An oven thermometer works well if you aren't sure how hot your grill is running. Place it near the roast on the side without the coals. The slow, low heat of barbecuing will transfer a potentially tough cut of meat like pork butt (or shoulder) into what I call pork candy: sweet, tender, melt-in-your mouth goodness.

  • 3-1/2 pounds pork butt roast
  • about 4 handfuls applewood chips
  • disposable foil baking pan, slightly larger than roast

Hot mustard and maple dry rub

  • 1/4 cup maple powder
  • 2 tablespoons salt
  • 1 tablespoon onion powder
  • 2 teaspoons hot mustard
  • 2 teaspoons brown sugar
  • 1 teaspoon cracked black pepper
  • 1/2 teaspoon paprika
  • 1/2 teaspoon cayenne pepper
  • pinch of nutmeg

Mix all dry rub spices together in a bowl and rub into pork. Seal in a ziplock bag and marinate in refrigerator overnight.

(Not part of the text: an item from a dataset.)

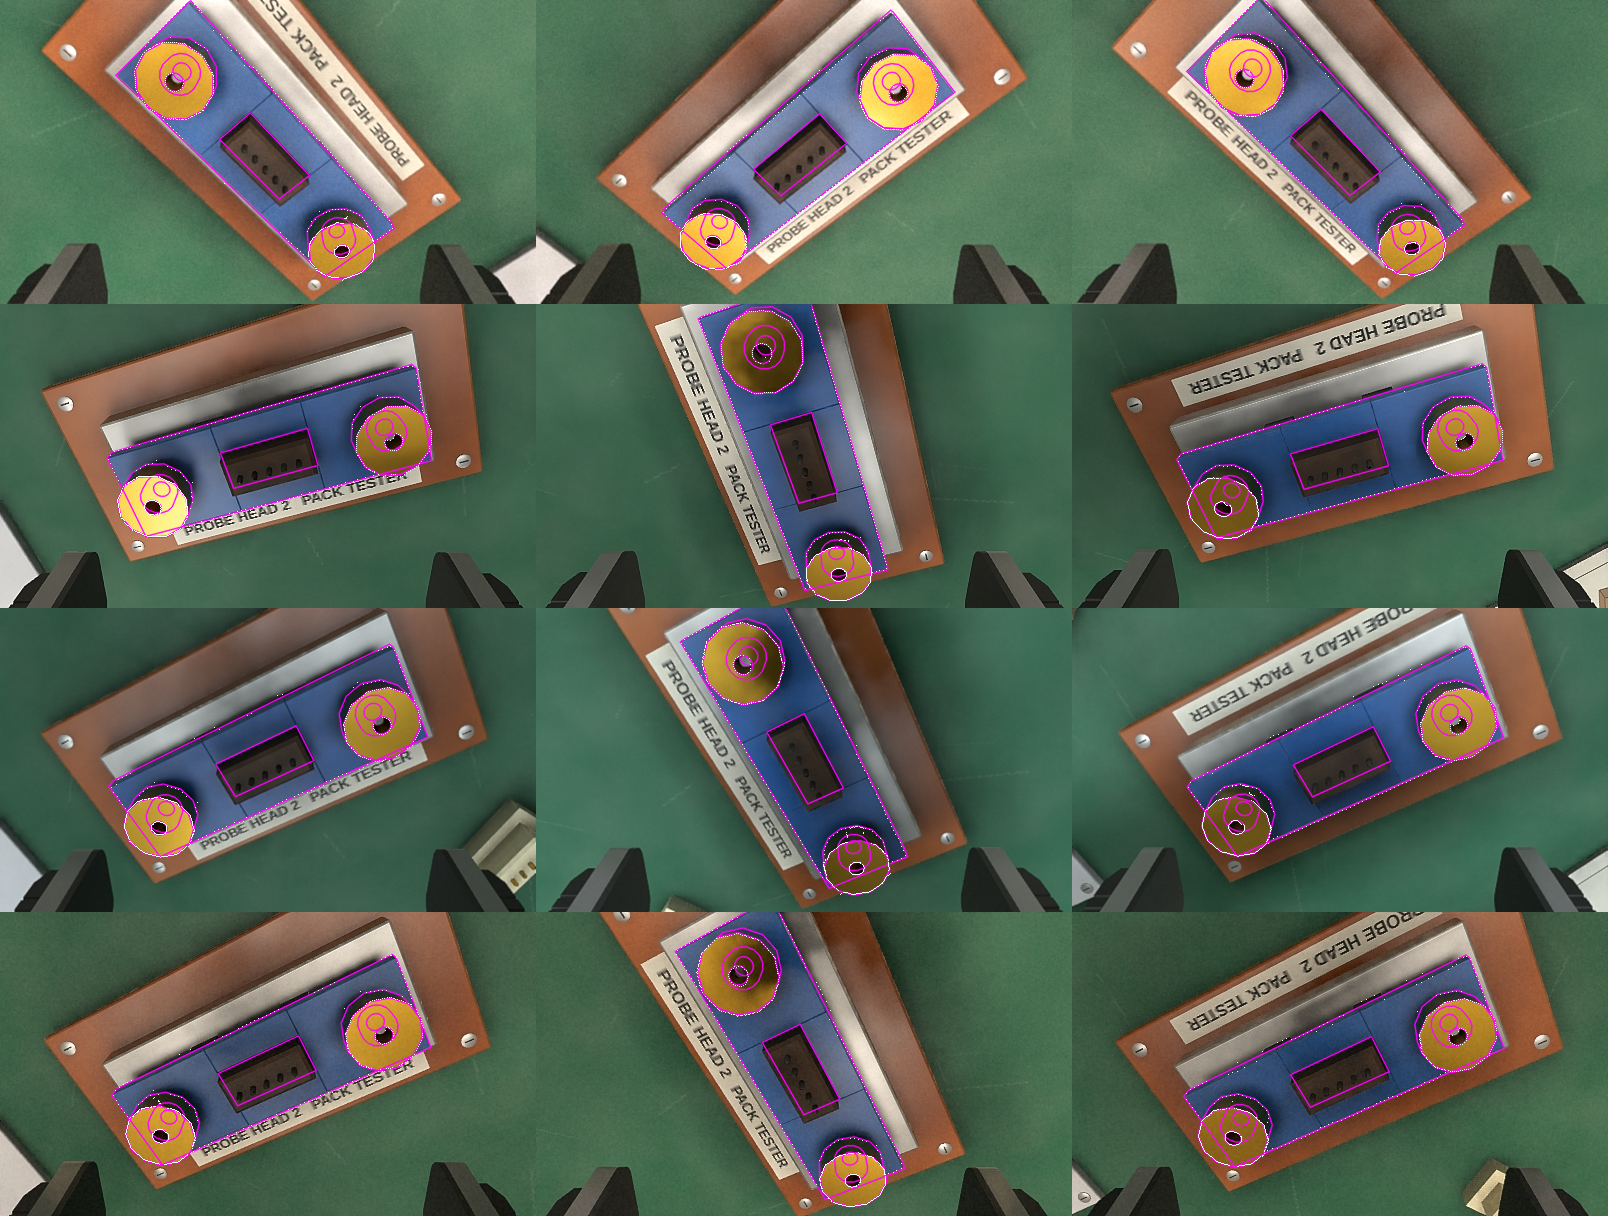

About 30 minutes before cooking, soak applewood chips, then drain and seal in a foil pouch. Poke holes in top of pouch.

Heat gas grill to about 225-250 degrees or ready coals for a charcoal grill (about 40-50 briquettes). Push coals (if applicable) to one side. Fill disposable drip tray with about an inch of water and place on side without coals. Once coals have turned gray or gas grill is up to temperature, put applewood chips on top of coals, then place roast on grill above drip tray, and cover.

Rotate meat every hour or so, also checking coals and adding about a dozen or so as needed to maintain slow, low temperature. Allow about 1 to 1-1/2 hours cooking time per pound of meat.

Meanwhile, prepare mop sauce (below). Pull meat off grill when it reaches 190-200 degrees internal temperature (fork tender). Allow to rest 30 minutes, then shred and toss with mop sauce.

Rhubarb mop sauce
Yield: about 1-1/2 cups

  • 3 cups rhubarb (about 3 stalks), chopped
  • 3/4 cup yellow onion (about half), chopped
  • 1 tablespoon maple powder
  • 1 teaspoon salt
  • 1 teaspoon hot mustard
  • 1 cup cider vinegar
  • pinch of cayenne pepper
  • pinch of paprika

Put onion and rhubarb into a food processor with spices and half the cider vinegar. Pulse until pieces are finely chopped, but not pureed. Simmer partially uncovered for about 45 minutes, until flavors meld and juices from the onion and rhubarb are released. Strain solids through cheesecloth or chinois and add up to remaining half of cider, depending on desired level of acidity and thinness of sauce.